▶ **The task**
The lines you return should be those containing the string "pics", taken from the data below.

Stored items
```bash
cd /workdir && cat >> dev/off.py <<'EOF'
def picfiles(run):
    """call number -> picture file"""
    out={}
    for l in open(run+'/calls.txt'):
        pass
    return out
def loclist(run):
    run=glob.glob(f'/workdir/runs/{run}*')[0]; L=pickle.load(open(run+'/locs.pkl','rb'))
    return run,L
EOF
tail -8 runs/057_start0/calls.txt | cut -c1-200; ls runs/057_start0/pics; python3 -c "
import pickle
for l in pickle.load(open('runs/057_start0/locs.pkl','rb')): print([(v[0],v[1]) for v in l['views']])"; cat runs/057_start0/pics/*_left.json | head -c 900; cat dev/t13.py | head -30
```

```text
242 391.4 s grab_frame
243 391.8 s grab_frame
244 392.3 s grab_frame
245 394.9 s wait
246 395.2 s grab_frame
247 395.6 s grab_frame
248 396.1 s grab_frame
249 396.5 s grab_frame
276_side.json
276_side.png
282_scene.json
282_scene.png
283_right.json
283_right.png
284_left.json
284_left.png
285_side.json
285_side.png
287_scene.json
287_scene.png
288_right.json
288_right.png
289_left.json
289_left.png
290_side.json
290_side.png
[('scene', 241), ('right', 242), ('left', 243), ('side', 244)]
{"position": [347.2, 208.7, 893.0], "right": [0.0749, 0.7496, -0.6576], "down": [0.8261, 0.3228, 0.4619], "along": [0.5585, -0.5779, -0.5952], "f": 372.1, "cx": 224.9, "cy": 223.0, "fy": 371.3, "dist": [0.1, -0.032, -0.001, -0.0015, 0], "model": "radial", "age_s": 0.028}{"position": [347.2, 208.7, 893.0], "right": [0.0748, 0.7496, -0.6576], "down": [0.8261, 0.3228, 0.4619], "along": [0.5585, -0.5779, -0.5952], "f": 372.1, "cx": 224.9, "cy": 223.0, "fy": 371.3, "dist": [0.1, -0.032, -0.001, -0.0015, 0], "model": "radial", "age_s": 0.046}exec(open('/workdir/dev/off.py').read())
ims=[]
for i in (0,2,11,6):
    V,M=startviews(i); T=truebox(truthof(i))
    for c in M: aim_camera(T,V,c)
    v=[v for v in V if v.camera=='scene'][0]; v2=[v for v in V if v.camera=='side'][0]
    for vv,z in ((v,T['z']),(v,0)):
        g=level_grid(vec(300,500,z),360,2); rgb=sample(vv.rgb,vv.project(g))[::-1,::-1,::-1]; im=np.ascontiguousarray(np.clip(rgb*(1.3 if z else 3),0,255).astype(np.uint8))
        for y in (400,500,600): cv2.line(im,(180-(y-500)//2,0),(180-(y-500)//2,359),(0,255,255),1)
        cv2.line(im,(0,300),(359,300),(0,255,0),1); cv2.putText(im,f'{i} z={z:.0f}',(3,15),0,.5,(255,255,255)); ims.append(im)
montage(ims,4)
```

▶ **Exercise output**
tail -8 runs/057_start0/calls.txt | cut -c1-200; ls runs/057_start0/pics; python3 -c "
for l in pickle.load(open('runs/057_start0/locs.pkl','rb')): print([(v[0],v[1]) for v in l['views']])"; cat runs/057_start0/pics/*_left.json | head -c 900; cat dev/t13.py | head -30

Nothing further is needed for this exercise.